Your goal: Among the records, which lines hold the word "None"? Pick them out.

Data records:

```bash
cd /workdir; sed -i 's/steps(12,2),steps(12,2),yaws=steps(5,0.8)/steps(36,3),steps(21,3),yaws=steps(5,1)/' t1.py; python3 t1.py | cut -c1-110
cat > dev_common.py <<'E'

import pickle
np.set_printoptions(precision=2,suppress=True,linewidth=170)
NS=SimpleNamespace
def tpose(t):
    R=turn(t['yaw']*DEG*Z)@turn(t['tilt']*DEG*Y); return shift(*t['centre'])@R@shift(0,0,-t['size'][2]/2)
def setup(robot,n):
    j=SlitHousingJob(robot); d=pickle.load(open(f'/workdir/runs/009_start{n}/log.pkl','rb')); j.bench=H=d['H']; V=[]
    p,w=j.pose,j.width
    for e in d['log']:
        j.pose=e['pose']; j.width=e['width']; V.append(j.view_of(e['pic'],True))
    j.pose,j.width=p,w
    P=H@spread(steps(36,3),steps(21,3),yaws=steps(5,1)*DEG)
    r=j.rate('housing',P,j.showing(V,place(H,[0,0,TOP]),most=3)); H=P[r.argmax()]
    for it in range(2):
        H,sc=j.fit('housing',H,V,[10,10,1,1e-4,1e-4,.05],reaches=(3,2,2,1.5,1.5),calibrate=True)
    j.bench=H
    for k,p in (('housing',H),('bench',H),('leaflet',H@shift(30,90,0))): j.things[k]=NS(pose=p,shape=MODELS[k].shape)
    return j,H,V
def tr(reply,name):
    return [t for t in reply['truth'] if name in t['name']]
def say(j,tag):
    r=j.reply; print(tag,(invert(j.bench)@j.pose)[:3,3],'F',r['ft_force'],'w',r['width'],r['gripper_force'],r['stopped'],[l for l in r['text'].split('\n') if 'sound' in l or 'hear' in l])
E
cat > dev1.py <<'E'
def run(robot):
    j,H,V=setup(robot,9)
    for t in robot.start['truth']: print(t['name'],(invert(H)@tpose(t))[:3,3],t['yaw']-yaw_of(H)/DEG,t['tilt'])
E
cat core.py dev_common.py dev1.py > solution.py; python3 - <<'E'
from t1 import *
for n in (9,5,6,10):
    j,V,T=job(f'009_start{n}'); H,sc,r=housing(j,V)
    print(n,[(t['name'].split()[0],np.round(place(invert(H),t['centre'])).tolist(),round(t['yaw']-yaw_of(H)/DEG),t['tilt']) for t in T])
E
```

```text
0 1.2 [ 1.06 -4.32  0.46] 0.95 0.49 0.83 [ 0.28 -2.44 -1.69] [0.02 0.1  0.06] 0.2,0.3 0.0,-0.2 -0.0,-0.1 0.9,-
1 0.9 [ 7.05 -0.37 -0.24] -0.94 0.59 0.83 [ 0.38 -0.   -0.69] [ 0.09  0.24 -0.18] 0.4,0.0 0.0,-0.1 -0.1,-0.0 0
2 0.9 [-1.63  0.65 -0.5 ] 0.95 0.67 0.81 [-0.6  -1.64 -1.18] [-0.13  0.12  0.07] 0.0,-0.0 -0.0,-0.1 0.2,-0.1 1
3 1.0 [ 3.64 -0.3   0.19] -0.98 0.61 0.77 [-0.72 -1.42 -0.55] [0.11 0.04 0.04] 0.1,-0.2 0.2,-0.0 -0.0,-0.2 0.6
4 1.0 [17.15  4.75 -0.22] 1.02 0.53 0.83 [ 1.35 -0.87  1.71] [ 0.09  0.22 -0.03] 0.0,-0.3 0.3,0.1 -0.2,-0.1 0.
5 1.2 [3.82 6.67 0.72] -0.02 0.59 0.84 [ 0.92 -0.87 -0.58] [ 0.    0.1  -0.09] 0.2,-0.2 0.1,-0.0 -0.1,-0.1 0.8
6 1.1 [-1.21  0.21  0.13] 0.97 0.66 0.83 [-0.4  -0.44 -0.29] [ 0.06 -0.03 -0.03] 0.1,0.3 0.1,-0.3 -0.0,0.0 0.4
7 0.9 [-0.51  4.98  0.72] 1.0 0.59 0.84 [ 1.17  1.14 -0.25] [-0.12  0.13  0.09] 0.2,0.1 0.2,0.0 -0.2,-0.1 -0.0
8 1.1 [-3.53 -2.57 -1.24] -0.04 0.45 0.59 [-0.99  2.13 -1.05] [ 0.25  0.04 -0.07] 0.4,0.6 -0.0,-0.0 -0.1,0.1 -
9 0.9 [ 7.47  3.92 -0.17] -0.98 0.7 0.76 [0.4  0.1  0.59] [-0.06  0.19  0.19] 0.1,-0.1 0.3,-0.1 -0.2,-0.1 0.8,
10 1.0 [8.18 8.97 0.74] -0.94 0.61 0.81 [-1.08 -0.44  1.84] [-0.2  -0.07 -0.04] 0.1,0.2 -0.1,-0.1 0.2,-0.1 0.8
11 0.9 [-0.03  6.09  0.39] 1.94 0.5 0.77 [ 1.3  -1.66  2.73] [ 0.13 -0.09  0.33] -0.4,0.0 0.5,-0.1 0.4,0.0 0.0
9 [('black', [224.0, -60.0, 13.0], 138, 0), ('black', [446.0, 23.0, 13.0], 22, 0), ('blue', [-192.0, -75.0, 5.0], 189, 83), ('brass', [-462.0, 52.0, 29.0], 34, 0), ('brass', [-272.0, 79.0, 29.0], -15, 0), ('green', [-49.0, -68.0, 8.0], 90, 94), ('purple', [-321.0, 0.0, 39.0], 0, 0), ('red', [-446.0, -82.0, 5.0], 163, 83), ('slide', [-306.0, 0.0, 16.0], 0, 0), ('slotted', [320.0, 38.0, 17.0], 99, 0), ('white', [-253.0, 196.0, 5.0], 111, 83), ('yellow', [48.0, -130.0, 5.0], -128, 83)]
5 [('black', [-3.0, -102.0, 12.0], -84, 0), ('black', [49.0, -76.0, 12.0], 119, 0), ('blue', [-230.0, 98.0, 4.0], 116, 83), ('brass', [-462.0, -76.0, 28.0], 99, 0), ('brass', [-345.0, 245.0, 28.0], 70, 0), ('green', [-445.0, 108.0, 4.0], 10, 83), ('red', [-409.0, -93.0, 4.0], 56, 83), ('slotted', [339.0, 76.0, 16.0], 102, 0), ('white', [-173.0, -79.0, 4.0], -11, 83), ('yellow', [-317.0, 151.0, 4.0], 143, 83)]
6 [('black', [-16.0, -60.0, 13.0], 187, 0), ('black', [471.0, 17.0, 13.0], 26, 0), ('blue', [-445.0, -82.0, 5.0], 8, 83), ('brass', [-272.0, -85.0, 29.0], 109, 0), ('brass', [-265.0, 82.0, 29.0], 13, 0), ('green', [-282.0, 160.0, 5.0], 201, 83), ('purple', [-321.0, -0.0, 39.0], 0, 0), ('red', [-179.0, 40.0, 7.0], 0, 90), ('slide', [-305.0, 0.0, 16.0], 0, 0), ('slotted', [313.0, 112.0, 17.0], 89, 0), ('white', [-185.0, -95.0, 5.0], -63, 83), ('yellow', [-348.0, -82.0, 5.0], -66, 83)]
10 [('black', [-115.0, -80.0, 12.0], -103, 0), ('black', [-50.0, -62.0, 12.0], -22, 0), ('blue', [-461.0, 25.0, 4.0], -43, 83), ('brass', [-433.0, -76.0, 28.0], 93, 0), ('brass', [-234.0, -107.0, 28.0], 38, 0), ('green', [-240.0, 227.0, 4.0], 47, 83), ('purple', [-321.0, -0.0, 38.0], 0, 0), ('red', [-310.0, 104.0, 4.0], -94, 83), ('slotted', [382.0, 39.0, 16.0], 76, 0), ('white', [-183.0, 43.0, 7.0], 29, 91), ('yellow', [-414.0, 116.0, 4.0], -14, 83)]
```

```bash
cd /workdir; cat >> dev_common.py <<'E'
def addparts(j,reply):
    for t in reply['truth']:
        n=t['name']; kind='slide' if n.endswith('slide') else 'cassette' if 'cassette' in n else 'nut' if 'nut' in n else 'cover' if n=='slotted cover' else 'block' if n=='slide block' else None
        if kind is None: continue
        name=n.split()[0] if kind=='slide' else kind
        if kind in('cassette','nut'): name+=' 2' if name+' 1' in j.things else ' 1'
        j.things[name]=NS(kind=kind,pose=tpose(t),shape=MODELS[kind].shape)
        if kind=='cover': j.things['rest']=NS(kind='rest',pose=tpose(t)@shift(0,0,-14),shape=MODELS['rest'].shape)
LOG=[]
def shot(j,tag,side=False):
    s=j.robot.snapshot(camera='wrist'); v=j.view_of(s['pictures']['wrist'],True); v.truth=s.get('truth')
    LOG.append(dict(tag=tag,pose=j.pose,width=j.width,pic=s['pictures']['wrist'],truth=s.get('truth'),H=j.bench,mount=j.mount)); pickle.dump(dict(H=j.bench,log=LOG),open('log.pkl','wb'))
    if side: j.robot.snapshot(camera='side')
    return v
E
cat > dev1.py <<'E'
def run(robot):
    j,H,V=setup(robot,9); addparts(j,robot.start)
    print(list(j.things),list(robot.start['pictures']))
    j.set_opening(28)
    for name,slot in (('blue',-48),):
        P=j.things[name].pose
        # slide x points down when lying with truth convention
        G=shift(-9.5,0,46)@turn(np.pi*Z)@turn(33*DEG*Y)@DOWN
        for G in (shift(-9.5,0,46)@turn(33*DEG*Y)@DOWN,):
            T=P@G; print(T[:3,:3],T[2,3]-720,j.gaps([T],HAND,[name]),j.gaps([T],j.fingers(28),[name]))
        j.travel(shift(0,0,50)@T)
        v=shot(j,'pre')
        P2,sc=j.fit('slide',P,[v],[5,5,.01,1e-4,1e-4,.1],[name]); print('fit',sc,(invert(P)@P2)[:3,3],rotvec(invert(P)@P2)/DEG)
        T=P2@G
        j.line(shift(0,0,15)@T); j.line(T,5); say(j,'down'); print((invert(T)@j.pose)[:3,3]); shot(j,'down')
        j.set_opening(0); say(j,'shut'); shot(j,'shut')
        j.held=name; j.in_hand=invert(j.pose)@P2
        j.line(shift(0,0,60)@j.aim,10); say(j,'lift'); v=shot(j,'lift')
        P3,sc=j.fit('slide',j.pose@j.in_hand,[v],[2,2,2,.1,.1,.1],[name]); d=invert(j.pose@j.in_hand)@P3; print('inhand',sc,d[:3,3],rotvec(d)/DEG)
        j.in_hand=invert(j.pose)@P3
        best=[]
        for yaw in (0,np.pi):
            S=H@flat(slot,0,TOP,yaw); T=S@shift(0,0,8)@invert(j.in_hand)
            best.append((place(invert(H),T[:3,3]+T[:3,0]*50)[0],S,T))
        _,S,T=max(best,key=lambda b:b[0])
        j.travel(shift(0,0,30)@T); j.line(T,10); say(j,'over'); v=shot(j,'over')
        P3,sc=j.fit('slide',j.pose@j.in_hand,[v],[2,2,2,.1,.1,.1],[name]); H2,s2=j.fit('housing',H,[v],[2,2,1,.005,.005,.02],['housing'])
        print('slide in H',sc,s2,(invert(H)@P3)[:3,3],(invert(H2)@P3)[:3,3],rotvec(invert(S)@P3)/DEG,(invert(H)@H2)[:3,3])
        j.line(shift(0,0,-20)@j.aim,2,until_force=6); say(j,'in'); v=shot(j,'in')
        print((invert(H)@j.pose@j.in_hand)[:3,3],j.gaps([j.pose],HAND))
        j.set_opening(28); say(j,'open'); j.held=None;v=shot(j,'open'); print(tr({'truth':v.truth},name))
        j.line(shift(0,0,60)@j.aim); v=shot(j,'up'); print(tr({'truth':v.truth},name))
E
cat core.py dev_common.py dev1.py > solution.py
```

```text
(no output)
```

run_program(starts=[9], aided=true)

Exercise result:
        n=t['name']; kind='slide' if n.endswith('slide') else 'cassette' if 'cassette' in n else 'nut' if 'nut' in n else 'cover' if n=='slotted cover' else 'block' if n=='slide block' else None
        if kind is None: continue
        j.set_opening(28); say(j,'open'); j.held=None;v=shot(j,'open'); print(tr({'truth':v.truth},name))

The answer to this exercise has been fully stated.